5 thoughts on “A Holy Desire to Aspire

  1. Trevor

    I’m all in favour of aspiring to greatness, but I’d chose a hero other than Columbus. To quote from his wikipedia article:


    Columbus and his men instituted a policy in Hispaniola which has been referred to by numerous historians as genocide. The native Taino people of the island were systematically enslaved and murdered. Hundreds were rounded up and shipped to Europe to be sold; many died en route. For the rest of the population, Columbus demanded that all Taino under his control should bring the Spaniards gold. Those that didn’t were to have their hands cut off. Since there was, in fact, little gold to be had, the Taino fled, and the Spaniards hunted them down and killed them. The Taino tried to mount a resistance, but the Spanish weaponry was superior, and European diseases ravaged their population. In despair, the Taino engaged in mass suicide, even killing their own children to save them from the Spaniards. Within two years, half of what may have been 250,000 Taino were dead.

    I don’t think that can be described as the actions of a ‘highly devout man’. A covetous, murderous psychopath perhaps.

  2. Ken

    God, how we need Christian men who aspire to something more than owning the latest muscle car or climbing to the top of the corporate ladder.

    Cerulean, even THAT would be an improvement on sitting on their ass with End Time Prophecy charts all marked up (“Twinkle Twinkle Coming Christ/Beam Me Up To Paradise”) or going to Lakeland so Todd can kick them in the nuts (“Yoing! Yoing! Yoing! BAM!”).

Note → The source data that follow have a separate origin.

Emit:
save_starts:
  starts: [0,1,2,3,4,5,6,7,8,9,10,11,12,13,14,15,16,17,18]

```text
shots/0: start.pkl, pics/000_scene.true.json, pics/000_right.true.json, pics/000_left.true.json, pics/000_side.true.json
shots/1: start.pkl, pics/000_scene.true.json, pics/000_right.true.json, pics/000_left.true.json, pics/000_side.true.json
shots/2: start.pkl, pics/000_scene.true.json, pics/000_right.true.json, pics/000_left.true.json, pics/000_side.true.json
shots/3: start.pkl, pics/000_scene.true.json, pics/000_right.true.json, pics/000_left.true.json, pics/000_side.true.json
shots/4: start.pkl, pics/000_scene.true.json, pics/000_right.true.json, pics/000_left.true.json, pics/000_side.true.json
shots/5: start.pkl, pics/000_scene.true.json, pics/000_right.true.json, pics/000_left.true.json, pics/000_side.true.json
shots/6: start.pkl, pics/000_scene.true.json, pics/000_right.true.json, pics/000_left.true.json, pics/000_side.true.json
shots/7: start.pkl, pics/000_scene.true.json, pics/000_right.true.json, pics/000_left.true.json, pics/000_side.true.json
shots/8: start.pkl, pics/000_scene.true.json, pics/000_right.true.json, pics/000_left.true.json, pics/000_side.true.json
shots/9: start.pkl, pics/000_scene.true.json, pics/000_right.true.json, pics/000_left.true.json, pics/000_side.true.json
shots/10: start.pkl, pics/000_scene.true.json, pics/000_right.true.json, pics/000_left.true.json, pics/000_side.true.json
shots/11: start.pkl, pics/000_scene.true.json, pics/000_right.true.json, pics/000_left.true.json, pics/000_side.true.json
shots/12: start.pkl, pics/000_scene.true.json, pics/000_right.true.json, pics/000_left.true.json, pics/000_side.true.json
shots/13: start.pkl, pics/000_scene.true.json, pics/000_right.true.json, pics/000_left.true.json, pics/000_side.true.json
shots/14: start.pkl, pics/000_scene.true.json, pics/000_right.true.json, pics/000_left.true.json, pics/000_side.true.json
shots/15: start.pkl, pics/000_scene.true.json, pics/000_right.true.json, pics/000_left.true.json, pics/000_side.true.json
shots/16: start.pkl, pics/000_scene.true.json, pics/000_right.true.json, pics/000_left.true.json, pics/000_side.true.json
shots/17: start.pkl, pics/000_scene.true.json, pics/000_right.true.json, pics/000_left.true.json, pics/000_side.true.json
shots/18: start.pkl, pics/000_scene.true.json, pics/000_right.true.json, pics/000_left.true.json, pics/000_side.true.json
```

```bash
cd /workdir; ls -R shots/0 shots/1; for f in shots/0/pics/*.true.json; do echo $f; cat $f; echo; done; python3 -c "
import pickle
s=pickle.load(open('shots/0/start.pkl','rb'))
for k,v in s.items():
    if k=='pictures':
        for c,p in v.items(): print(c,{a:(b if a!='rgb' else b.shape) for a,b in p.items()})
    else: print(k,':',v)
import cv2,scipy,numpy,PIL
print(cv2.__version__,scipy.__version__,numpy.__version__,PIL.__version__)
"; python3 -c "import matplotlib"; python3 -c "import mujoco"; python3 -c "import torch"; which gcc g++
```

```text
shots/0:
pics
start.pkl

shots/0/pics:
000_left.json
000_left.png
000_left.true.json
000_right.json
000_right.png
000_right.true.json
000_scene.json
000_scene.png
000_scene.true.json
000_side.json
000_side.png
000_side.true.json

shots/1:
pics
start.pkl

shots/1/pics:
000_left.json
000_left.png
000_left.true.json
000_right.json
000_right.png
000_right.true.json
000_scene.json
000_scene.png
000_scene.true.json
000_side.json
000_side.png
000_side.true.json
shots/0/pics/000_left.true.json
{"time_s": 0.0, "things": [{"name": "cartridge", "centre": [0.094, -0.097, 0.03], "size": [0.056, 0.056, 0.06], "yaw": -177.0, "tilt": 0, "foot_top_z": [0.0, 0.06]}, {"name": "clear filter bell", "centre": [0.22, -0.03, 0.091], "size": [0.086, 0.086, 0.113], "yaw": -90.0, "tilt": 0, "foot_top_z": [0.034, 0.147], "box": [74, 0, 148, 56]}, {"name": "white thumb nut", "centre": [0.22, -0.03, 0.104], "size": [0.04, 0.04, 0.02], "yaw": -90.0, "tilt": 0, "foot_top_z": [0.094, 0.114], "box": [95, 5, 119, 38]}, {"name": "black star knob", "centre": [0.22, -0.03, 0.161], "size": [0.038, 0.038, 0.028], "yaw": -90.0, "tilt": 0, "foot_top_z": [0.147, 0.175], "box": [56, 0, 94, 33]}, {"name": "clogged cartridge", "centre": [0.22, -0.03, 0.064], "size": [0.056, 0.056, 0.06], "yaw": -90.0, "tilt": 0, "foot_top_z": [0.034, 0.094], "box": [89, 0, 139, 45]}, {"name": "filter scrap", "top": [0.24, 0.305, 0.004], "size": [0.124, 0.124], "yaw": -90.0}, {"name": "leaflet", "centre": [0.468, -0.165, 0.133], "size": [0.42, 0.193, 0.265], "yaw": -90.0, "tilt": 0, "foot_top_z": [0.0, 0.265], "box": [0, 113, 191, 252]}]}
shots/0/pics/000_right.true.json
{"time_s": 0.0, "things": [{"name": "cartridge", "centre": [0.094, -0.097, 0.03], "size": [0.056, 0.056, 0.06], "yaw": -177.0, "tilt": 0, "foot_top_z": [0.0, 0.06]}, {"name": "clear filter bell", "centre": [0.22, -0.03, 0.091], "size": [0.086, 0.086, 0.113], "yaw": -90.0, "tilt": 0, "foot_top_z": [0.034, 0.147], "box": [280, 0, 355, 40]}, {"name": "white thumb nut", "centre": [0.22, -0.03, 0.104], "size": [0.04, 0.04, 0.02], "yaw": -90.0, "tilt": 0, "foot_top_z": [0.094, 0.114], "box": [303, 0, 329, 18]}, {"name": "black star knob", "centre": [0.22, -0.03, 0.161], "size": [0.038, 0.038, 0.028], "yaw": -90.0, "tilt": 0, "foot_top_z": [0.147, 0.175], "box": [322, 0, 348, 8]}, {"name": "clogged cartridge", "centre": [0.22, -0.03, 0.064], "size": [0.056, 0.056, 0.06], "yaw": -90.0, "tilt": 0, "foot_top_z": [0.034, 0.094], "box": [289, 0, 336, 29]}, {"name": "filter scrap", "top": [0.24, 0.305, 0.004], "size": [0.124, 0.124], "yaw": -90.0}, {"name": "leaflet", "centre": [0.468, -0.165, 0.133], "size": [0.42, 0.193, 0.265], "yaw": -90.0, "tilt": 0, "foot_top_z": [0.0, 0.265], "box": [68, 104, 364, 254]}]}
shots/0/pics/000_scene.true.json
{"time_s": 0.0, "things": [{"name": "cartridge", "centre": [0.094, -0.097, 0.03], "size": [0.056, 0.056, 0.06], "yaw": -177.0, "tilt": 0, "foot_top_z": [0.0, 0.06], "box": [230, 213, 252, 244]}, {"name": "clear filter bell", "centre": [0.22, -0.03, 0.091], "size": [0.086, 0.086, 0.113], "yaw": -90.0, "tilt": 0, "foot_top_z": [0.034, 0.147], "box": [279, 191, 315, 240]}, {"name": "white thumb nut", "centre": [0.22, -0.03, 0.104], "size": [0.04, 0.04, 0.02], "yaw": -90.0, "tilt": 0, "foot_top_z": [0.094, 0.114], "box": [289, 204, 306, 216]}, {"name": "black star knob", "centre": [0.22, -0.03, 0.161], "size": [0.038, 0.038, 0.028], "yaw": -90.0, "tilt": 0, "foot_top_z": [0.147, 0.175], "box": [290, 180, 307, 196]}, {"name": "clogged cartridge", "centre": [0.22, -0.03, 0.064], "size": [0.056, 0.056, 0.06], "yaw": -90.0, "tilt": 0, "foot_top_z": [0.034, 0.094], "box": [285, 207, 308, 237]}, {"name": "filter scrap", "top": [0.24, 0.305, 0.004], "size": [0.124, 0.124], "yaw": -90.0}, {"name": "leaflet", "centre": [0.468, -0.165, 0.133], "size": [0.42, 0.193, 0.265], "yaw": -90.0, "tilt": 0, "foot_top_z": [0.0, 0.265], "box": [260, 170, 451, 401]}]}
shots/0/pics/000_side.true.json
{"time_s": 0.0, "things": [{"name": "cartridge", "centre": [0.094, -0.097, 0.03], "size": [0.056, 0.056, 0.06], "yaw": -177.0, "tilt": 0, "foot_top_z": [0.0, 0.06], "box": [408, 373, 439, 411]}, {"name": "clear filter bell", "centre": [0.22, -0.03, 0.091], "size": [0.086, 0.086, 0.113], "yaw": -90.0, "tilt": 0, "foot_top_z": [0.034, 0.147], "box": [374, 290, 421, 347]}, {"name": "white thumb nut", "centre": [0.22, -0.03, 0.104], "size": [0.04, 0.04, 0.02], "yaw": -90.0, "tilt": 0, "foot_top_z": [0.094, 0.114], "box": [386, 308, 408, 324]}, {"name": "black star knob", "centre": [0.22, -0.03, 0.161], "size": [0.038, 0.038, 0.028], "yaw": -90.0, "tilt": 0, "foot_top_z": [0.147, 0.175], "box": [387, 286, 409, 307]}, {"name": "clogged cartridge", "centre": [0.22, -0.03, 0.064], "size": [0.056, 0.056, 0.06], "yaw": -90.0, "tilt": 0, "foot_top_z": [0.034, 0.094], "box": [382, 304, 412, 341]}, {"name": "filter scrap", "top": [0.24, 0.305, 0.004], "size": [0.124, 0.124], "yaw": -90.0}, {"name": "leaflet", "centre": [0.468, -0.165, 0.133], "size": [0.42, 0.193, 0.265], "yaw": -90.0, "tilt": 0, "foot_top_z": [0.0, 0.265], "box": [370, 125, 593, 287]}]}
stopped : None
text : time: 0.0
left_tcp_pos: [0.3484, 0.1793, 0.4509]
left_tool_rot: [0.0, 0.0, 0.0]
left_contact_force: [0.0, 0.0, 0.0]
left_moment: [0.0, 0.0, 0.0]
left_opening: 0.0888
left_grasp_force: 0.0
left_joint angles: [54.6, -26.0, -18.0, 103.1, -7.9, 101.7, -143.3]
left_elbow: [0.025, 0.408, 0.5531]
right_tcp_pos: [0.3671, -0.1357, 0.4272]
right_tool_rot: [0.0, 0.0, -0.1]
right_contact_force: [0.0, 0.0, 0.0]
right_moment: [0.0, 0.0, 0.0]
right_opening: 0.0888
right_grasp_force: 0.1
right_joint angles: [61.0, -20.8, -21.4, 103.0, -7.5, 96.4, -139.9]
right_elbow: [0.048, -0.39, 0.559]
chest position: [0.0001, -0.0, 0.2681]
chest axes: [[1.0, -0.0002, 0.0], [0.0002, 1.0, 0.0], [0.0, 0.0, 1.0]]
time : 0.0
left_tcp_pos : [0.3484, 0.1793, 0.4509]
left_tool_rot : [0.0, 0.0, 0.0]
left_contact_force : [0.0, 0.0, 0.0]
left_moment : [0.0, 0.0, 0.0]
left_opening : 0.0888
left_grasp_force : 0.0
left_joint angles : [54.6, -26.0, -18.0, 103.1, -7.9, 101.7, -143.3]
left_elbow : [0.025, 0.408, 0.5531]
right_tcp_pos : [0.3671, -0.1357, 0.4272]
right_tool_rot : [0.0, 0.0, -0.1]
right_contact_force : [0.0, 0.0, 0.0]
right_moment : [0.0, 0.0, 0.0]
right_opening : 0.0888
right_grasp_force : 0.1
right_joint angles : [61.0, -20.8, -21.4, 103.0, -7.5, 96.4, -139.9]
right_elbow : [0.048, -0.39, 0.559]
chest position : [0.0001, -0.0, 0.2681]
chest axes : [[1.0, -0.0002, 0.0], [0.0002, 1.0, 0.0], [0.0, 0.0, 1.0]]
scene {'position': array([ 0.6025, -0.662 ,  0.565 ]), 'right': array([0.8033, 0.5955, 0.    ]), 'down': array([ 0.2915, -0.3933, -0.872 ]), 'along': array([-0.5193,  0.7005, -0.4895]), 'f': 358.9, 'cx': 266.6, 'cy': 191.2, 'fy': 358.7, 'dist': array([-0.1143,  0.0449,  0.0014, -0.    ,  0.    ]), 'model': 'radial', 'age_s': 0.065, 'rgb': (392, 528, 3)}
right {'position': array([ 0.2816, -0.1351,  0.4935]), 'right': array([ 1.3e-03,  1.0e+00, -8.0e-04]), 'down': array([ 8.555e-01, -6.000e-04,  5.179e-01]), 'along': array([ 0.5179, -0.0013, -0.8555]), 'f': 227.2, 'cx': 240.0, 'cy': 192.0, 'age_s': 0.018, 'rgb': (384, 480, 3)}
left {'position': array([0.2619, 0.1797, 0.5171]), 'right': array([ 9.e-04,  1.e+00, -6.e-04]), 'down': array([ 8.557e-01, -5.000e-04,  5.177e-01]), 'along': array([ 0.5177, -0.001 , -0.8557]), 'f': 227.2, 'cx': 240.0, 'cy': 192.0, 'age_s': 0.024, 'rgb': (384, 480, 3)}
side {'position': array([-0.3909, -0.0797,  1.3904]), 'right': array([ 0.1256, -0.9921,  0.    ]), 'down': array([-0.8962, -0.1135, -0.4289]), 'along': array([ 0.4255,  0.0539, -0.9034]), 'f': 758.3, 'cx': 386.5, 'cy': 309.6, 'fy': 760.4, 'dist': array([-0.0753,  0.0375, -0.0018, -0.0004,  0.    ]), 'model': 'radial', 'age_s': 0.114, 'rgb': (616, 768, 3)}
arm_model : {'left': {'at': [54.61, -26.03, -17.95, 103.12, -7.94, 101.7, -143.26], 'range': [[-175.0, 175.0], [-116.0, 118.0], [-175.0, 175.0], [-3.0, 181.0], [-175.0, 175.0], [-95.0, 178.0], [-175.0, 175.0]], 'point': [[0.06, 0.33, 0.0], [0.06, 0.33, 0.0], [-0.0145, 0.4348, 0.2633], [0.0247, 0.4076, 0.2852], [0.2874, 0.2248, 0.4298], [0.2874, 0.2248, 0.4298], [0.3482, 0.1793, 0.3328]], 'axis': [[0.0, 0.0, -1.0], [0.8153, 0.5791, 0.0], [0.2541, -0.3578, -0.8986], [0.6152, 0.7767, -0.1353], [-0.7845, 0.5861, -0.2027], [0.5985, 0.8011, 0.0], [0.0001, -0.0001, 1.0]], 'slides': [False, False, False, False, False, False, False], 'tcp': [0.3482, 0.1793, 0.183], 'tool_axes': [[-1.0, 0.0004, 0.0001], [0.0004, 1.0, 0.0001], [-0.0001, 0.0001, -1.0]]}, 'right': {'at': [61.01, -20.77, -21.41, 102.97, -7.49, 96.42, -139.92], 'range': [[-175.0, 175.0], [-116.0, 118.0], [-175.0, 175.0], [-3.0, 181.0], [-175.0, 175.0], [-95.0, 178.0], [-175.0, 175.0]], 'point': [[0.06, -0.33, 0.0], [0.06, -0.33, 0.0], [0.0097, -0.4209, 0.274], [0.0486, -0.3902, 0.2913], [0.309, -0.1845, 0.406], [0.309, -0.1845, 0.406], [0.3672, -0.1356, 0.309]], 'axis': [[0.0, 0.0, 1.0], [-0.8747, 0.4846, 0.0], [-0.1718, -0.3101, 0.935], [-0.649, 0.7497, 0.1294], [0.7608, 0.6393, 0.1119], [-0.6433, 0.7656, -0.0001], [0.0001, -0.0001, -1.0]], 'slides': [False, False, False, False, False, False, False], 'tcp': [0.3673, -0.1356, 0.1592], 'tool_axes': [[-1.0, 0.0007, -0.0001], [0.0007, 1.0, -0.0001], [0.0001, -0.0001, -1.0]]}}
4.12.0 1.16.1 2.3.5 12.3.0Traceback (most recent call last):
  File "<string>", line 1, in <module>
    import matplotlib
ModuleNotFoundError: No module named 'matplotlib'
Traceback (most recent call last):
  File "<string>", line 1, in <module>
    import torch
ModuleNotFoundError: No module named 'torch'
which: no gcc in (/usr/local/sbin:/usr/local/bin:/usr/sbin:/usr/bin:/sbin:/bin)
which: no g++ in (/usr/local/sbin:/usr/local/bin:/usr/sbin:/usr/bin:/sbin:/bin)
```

    P.S. If I was paying high five figures for a ride that gets 12 mpg, it wouldn’t be “the latest muscle car” or blinged-out SUV. It would be a fully-restored, mildly-hotrodded Sixties Muscle/Pony car.

    To what purpose did God redeem us? Better yet, to what purpose did He make Man at all if not that we should do great things and honor Him in their doing?

    To get beamed up to Fluffy Cloud Heaven, of course. (Aside — whatever happened to Resurrection of the Body in a New Cosmos? Wasn’t THAT supposed to be the Christian afterlife? At least Islam lets you party hearty in Paradise…)

    I get sick of all the small vision.

    You see it everywhere — in Young Earth Creationism, in The End Is Near, in Man Was Not Meant to Know, in Just Like fill-in-the-blank, Except CHRISTIAN (TM)! Christians like to think small. Christians want to live in their cozy little Punyverse (all four walls papered with Bible quotes) instead of the real grand Universe. (Never mind that the Incarnation makes Christianity able to handle any size of Cosmos — and even bigger God — without losing the human scale.) Cozy and comfortable, just like the humans on the ship in WALL-E.

    I’m a 30+ year SF litfan, who’s actually starting to write the stuff and get published. Back in the Seventies, I was mixed up with an aberrant splinter church and introduced (“Resistance is futile! Prepare to be assimilated!”) to Approved CBA Christian SF, and found it incredibly lame. After the likes of Poul Anderson and Cordwainer Smith, the Approved Christian SF was best described as “Thinking Small”. Very small. If SF is the literature of ideas, Christian (TM) SF was the literature of small, safe, orthodox ideas.

    • Ken,

      Well, I’m not sure how to respond to all that, but I’ll take on the last part.

      Anything new starts off small. Christian spec fic is still in its infancy. Look at the early efforts in secular sf and fantasy and none of them would sell today if new to the market because they thought small. Thing is, today’s “small” was yesterday’s “gigantic.” Jules Verne would today be considered sf for beginners, yet he was a giant of his era.

      Same goes for Christian spec fic. It IS getting better.